Of course all these years later (and information absorbed) I see how simple and misleading and even absurd it was to teach many of these “stories” to ten year olds who naturally trusted in everything they were told. I also recall my family members – eight or ten of us – crowded around the dining room table which had extended by two pieces, and the abundance before us and, despite our own hardship, taking it for granted. Except for that glass of Coca-Cola or Pepsi that was only allowed on the holidays.

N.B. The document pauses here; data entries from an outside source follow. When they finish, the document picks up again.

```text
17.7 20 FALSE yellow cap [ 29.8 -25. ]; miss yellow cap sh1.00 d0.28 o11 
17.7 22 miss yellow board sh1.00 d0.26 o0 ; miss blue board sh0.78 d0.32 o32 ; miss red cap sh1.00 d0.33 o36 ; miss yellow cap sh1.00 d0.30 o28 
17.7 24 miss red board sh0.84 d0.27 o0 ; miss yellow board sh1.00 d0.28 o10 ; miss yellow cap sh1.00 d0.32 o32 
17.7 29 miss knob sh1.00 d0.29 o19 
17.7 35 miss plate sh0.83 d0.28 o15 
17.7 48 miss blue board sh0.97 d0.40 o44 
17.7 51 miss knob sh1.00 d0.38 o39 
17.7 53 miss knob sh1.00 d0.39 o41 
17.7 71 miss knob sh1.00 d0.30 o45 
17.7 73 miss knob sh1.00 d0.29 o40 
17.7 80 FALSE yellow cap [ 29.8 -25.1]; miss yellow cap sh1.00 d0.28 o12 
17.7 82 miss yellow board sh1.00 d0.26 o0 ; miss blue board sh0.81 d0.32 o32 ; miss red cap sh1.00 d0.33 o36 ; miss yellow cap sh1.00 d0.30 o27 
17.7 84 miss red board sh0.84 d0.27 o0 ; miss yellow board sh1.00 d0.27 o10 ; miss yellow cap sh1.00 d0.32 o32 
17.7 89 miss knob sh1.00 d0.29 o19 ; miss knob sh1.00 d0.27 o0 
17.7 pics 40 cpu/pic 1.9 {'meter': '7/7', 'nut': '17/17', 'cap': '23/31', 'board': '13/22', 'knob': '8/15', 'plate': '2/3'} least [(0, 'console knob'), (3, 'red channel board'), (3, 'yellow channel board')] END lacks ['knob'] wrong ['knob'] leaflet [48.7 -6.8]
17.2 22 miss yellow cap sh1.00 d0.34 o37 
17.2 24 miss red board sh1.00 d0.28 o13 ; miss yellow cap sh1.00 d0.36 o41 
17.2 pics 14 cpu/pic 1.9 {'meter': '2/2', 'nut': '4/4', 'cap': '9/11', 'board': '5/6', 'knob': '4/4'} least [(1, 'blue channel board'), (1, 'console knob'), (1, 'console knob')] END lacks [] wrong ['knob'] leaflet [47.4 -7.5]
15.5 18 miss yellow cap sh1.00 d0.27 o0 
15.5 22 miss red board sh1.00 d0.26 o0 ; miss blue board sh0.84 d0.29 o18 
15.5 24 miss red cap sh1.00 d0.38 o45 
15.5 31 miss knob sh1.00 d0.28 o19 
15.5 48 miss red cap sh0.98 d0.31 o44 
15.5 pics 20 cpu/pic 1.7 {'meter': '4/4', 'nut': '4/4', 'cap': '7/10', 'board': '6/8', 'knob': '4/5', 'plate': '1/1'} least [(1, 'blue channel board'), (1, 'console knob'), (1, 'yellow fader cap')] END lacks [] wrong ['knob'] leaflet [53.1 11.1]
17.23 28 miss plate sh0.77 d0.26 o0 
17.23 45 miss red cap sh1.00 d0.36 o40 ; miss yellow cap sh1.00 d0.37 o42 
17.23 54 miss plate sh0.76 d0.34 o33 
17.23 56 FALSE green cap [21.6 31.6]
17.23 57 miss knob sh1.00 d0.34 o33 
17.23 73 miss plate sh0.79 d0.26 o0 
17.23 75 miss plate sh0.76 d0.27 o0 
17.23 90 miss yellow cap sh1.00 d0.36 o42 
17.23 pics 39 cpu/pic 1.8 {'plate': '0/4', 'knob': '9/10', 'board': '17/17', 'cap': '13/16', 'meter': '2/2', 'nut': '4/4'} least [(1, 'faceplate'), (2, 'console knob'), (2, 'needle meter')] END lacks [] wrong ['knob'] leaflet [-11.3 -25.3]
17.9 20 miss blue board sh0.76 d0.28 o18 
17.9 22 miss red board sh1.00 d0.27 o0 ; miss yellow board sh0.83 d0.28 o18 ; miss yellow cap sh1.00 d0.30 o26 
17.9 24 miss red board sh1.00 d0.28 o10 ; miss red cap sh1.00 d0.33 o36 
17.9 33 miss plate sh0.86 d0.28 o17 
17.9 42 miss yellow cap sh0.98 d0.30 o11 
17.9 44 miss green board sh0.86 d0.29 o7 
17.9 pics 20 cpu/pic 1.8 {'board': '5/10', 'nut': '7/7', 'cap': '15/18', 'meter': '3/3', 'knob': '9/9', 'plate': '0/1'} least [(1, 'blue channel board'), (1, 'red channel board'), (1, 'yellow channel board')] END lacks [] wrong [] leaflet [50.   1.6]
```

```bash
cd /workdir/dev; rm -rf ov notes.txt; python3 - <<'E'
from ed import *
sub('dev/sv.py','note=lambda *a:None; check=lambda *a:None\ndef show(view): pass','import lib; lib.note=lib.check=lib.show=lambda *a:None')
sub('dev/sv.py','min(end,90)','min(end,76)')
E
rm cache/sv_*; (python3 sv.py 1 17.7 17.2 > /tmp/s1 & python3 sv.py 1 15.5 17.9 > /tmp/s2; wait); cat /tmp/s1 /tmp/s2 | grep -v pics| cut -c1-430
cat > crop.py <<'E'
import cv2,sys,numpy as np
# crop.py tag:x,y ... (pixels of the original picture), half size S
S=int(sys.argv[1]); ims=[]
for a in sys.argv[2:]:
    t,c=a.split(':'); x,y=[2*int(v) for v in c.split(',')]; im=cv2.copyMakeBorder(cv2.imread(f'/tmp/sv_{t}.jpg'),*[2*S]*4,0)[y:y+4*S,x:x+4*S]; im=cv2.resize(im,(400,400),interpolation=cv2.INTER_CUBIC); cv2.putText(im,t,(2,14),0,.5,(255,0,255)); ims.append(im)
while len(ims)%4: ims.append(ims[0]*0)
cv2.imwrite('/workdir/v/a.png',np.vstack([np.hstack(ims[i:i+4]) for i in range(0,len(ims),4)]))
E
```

All these years later, I’ve also learned a bit more about that crowd known as the Pilgrims, religious zealots whose countrymen were glad to see them go and sail the Atlantic. Their influence on New England, and maybe American culture for the next three centuries, however, was profound: rules, morals, acceptable behavior, and giving thanks. We followed, preserving that stamina in myth.
In the year 2012, a lot of that is gone. Not all, but a lot. Thankfulness and gratitude is frequently missing from our thoughts, as well. Furthermore, there is increasing hardship across the world. That naturally obscures blessing and thanks to many. Is there reason to be thankful?
For the Pilgrims, fact besides myth reminds, after that first “thanksgiving,” hard times returned, and harder times followed. There was Mother Nature, along with the restive native Americans whose lands had been “requisitioned.” Plus there was the predictable distress and despair caused by endless daily hardship living off the strange land in the wild.
All that followed the first Thanksgiving. Yet they survived it, and they progressed. And continued to give Thanks. That’s the message which remains for all of us — to give thanks, and to share on this day and all days going forward.